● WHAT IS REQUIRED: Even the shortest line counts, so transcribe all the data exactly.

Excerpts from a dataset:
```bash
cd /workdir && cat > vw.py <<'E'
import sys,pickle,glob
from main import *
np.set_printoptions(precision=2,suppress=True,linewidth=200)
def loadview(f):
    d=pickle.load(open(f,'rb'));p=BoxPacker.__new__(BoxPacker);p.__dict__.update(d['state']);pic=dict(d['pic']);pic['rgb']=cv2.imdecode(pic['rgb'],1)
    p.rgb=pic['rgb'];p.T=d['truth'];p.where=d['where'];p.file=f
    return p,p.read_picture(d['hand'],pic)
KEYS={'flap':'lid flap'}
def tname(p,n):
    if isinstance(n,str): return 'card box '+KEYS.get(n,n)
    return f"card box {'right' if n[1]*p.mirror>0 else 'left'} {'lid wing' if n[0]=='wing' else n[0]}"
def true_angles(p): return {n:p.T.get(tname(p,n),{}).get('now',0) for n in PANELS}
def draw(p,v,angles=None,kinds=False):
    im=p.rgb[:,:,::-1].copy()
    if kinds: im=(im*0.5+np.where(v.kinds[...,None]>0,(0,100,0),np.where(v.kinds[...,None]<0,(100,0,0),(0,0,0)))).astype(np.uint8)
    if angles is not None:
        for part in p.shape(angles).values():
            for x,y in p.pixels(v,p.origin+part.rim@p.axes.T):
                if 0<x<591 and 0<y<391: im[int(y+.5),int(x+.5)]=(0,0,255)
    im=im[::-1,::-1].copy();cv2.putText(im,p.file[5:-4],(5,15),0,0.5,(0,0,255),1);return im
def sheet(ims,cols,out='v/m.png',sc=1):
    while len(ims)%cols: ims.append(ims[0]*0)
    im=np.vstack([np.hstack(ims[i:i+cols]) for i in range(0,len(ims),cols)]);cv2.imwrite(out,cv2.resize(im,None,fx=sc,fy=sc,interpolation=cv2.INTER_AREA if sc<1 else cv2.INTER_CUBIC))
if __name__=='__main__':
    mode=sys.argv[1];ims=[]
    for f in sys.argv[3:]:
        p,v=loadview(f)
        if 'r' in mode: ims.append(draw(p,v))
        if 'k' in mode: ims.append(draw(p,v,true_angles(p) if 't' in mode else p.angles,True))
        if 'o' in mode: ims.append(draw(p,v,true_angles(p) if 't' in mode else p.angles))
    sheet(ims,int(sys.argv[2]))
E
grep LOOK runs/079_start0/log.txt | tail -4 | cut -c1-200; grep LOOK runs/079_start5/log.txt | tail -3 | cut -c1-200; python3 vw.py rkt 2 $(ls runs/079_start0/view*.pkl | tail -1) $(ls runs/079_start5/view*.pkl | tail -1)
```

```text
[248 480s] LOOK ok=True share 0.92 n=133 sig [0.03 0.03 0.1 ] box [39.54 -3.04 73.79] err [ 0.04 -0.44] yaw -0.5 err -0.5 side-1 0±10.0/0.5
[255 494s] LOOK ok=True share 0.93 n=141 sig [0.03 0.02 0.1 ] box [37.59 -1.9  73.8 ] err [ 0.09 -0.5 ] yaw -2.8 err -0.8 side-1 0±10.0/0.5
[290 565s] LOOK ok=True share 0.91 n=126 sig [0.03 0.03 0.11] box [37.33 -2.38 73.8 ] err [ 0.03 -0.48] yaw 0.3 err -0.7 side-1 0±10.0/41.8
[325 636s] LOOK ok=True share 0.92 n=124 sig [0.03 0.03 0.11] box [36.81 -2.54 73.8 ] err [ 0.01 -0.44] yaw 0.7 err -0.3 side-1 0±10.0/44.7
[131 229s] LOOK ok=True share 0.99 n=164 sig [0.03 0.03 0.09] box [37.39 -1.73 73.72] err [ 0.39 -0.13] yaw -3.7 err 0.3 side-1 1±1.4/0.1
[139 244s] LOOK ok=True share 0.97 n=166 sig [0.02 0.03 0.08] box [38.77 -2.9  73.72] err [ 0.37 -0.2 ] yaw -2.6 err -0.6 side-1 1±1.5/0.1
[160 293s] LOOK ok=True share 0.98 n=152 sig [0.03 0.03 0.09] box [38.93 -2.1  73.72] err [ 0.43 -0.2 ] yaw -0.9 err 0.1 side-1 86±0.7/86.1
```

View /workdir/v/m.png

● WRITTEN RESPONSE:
```bash
cd /workdir && cat > vw.py <<'E'
import sys,pickle,glob
from main import *
np.set_printoptions(precision=2,suppress=True,linewidth=200)
def loadview(f):
    d=pickle.load(open(f,'rb'));p=BoxPacker.__new__(BoxPacker);p.__dict__.update(d['state']);pic=dict(d['pic']);pic['rgb']=cv2.imdecode(pic['rgb'],1)
    p.rgb=pic['rgb'];p.T=d['truth'];p.where=d['where'];p.file=f
    return p,p.read_picture(d['hand'],pic)
KEYS={'flap':'lid flap'}
def tname(p,n):
    if isinstance(n,str): return 'card box '+KEYS.get(n,n)
    return f"card box {'right' if n[1]*p.mirror>0 else 'left'} {'lid wing' if n[0]=='wing' else n[0]}"
def true_angles(p): return {n:p.T.get(tname(p,n),{}).get('now',0) for n in PANELS}
def draw(p,v,angles=None,kinds=False):
    im=p.rgb[:,:,::-1].copy()
    if kinds: im=(im*0.5+np.where(v.kinds[...,None]>0,(0,100,0),np.where(v.kinds[...,None]<0,(100,0,0),(0,0,0)))).astype(np.uint8)
    if angles is not None:
        for part in p.shape(angles).values():
            for x,y in p.pixels(v,p.origin+part.rim@p.axes.T):
                if 0<x<591 and 0<y<391: im[int(y+.5),int(x+.5)]=(0,0,255)
    im=im[::-1,::-1].copy();cv2.putText(im,p.file[5:-4],(5,15),0,0.5,(0,0,255),1);return im
def sheet(ims,cols,out='v/m.png',sc=1):
    while len(ims)%cols: ims.append(ims[0]*0)
    im=np.vstack([np.hstack(ims[i:i+cols]) for i in range(0,len(ims),cols)]);cv2.imwrite(out,cv2.resize(im,None,fx=sc,fy=sc,interpolation=cv2.INTER_AREA if sc<1 else cv2.INTER_CUBIC))
if __name__=='__main__':
    mode=sys.argv[1];ims=[]
    for f in sys.argv[3:]:
        p,v=loadview(f)
        if 'r' in mode: ims.append(draw(p,v))
        if 'k' in mode: ims.append(draw(p,v,true_angles(p) if 't' in mode else p.angles,True))
        if 'o' in mode: ims.append(draw(p,v,true_angles(p) if 't' in mode else p.angles))
    sheet(ims,int(sys.argv[2]))
E
grep LOOK runs/079_start0/log.txt | tail -4 | cut -c1-200; grep LOOK runs/079_start5/log.txt | tail -3 | cut -c1-200; python3 vw.py rkt 2 $(ls runs/079_start0/view*.pkl | tail -1) $(ls runs/079_start5/view*.pkl | tail -1)
```

```text
[248 480s] LOOK ok=True share 0.92 n=133 sig [0.03 0.03 0.1 ] box [39.54 -3.04 73.79] err [ 0.04 -0.44] yaw -0.5 err -0.5 side-1 0±10.0/0.5
[255 494s] LOOK ok=True share 0.93 n=141 sig [0.03 0.02 0.1 ] box [37.59 -1.9  73.8 ] err [ 0.09 -0.5 ] yaw -2.8 err -0.8 side-1 0±10.0/0.5
[290 565s] LOOK ok=True share 0.91 n=126 sig [0.03 0.03 0.11] box [37.33 -2.38 73.8 ] err [ 0.03 -0.48] yaw 0.3 err -0.7 side-1 0±10.0/41.8
[325 636s] LOOK ok=True share 0.92 n=124 sig [0.03 0.03 0.11] box [36.81 -2.54 73.8 ] err [ 0.01 -0.44] yaw 0.7 err -0.3 side-1 0±10.0/44.7
[131 229s] LOOK ok=True share 0.99 n=164 sig [0.03 0.03 0.09] box [37.39 -1.73 73.72] err [ 0.39 -0.13] yaw -3.7 err 0.3 side-1 1±1.4/0.1
[139 244s] LOOK ok=True share 0.97 n=166 sig [0.02 0.03 0.08] box [38.77 -2.9  73.72] err [ 0.37 -0.2 ] yaw -2.6 err -0.6 side-1 1±1.5/0.1
[160 293s] LOOK ok=True share 0.98 n=152 sig [0.03 0.03 0.09] box [38.93 -2.1  73.72] err [ 0.43 -0.2 ] yaw -0.9 err 0.1 side-1 86±0.7/86.1
```

View /workdir/v/m.png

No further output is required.